Published online Apr 14, 2019. doi: 10.3748/wjg.v25.i14.1697
Peer-review started: January 14, 2019
First decision: February 21, 2019
Revised: March 6, 2019
Accepted: March 15, 2019
Article in press: March 16, 2019
Published online: April 14, 2019
There is increasing evidence that long non-coding RNAs (lncRNAs) play an important role in tumor progression. The lncRNA cancer susceptibility 19 (CASC19) is highly expressed in colorectal cancer (CRC) tissues, and may be associated with colon cancer progression. However, there has been no experimental evidence regarding the function of CASC19 in CRC.

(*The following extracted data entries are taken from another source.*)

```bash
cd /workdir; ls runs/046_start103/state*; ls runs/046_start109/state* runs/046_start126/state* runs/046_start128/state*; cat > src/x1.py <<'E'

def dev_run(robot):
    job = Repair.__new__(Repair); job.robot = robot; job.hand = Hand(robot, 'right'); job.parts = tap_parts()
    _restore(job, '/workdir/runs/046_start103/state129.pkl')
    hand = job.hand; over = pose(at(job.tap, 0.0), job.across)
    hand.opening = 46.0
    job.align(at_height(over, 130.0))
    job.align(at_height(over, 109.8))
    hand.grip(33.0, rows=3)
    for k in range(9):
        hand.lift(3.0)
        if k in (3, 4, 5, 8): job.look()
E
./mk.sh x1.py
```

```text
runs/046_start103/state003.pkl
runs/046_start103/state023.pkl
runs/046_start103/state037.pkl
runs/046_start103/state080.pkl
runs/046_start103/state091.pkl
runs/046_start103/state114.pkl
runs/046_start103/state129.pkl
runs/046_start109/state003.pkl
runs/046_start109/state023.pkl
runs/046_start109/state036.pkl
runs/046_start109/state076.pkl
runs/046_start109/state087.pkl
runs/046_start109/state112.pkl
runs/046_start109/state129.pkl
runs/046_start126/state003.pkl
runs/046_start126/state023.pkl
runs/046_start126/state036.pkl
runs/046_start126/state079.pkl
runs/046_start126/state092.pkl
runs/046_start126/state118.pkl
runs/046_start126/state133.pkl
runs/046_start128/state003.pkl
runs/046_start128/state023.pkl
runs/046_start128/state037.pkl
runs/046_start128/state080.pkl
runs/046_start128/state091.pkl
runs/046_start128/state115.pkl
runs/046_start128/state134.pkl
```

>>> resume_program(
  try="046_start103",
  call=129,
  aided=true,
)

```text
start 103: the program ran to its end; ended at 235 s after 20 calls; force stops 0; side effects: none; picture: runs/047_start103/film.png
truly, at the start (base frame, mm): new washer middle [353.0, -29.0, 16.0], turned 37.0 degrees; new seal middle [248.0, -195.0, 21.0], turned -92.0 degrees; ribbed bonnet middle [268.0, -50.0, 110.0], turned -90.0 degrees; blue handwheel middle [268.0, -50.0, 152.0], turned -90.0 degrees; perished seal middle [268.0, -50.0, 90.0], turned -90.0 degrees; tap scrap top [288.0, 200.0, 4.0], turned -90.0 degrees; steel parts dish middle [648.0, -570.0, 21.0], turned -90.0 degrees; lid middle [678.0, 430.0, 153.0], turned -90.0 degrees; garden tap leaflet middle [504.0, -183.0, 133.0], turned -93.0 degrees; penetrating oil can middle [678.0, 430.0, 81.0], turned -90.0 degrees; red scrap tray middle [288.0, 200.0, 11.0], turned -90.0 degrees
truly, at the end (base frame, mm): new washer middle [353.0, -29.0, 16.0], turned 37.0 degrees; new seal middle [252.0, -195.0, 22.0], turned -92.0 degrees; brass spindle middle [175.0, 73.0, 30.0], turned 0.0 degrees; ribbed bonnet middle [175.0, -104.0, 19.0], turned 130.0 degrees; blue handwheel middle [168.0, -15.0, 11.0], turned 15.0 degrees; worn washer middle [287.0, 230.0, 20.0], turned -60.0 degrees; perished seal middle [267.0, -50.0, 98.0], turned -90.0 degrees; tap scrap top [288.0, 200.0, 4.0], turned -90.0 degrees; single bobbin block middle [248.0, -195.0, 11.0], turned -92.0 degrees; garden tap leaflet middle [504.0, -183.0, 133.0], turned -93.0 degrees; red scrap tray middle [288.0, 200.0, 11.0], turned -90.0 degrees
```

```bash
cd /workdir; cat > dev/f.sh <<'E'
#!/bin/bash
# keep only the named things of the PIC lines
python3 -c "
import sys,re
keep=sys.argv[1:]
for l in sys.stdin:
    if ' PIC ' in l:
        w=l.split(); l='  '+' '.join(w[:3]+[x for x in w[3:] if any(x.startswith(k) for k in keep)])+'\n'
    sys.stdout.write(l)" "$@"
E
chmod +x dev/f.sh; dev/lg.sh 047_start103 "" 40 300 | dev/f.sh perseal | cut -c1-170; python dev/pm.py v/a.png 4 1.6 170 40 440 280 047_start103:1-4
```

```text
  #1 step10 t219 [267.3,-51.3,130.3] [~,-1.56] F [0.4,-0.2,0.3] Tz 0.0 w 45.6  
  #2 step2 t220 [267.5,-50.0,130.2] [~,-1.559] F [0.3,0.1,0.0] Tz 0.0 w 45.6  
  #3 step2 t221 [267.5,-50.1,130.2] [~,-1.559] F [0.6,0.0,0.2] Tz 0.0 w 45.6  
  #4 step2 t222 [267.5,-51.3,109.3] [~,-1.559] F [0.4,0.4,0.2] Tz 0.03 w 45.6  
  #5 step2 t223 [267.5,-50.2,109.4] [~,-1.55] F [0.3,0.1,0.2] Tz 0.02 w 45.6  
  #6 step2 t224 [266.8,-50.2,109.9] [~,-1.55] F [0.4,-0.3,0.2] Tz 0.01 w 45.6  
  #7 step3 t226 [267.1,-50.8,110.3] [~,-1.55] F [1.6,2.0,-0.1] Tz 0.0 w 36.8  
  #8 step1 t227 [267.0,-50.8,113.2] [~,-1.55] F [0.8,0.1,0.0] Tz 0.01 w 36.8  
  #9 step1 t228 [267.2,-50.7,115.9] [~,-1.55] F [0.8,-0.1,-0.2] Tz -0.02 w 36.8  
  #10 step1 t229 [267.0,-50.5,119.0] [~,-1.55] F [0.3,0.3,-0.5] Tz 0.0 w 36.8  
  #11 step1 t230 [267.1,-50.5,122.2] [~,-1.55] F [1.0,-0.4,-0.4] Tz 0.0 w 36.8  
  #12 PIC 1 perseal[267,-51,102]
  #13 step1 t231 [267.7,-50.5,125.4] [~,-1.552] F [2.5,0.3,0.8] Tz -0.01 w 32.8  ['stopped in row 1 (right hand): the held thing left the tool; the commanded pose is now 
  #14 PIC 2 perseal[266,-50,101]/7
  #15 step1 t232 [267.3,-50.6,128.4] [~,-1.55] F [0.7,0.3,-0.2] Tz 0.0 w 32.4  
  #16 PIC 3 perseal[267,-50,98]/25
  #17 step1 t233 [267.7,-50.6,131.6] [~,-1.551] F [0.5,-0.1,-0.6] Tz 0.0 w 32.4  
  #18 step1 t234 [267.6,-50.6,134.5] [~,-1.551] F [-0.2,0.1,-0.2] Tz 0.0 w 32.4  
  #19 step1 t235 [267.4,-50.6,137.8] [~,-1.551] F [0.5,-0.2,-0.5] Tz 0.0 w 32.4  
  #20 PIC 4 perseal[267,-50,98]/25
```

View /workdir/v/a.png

Investigation of the functions of the lncRNA CASC19 may suggest potential molecular mechanisms of CRC carcinogenesis and progression, and may further offer the potential for future preventive and therapeutic innovations in the management of CRC.
We measured the lncRNA CASC19 expression in CRC tissues and pair-matched adjacent non-tumor tissues, and investigated biological functions and the possible molecular mechanisms of CASC19 in CRC.

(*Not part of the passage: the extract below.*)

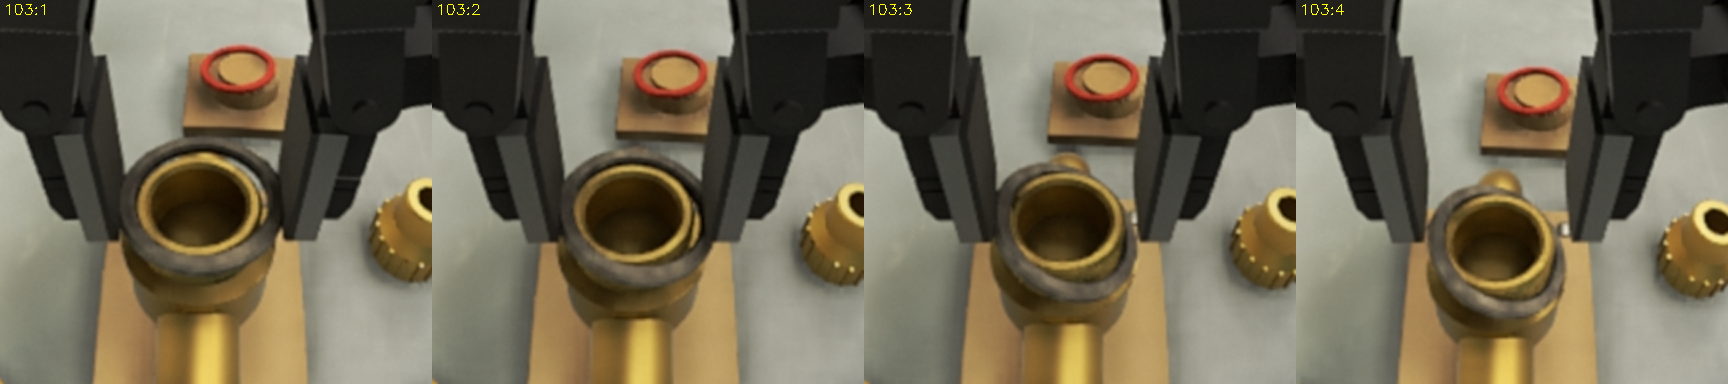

We detected CASC19 expression in CRC tissues and pair-matched adjacent non-tumor tissues using quantitative real-time PCR. The biological behavior of CASC19 in vitro was then assessed by overexpression and knockdown of the expression of CASC19. In further molecular mechanism studies, we confirmed the possible molecular mechanisms by which CASC19 plays a role by overexpression and knockdown of the expression of downstream molecules of CASC19.
The lncRNA CASC19 was upregulated in CRC tissue, which was related to tumor stage and metastasis. The lncRNA CASC19 had a role of promoting proliferation, metastasizing ability, and epithelial-mesenchymal transition, and inhibiting apoptosis by regulating microRNA 140-5p/cell migration inducing hyaluronidase 1 (miR-140-5p/CEMIP) expression in CRC cells.
The lncRNA CASC 19 is overexpressed in CRC tissues and cell lines, which could promote CRC progression through regulating miR-140-5p/CEMIP.
Members of the CASC19/miR-140-5p/CEMIP axis may serve as useful targets for future preventive and therapeutic innovations in the management of CRC.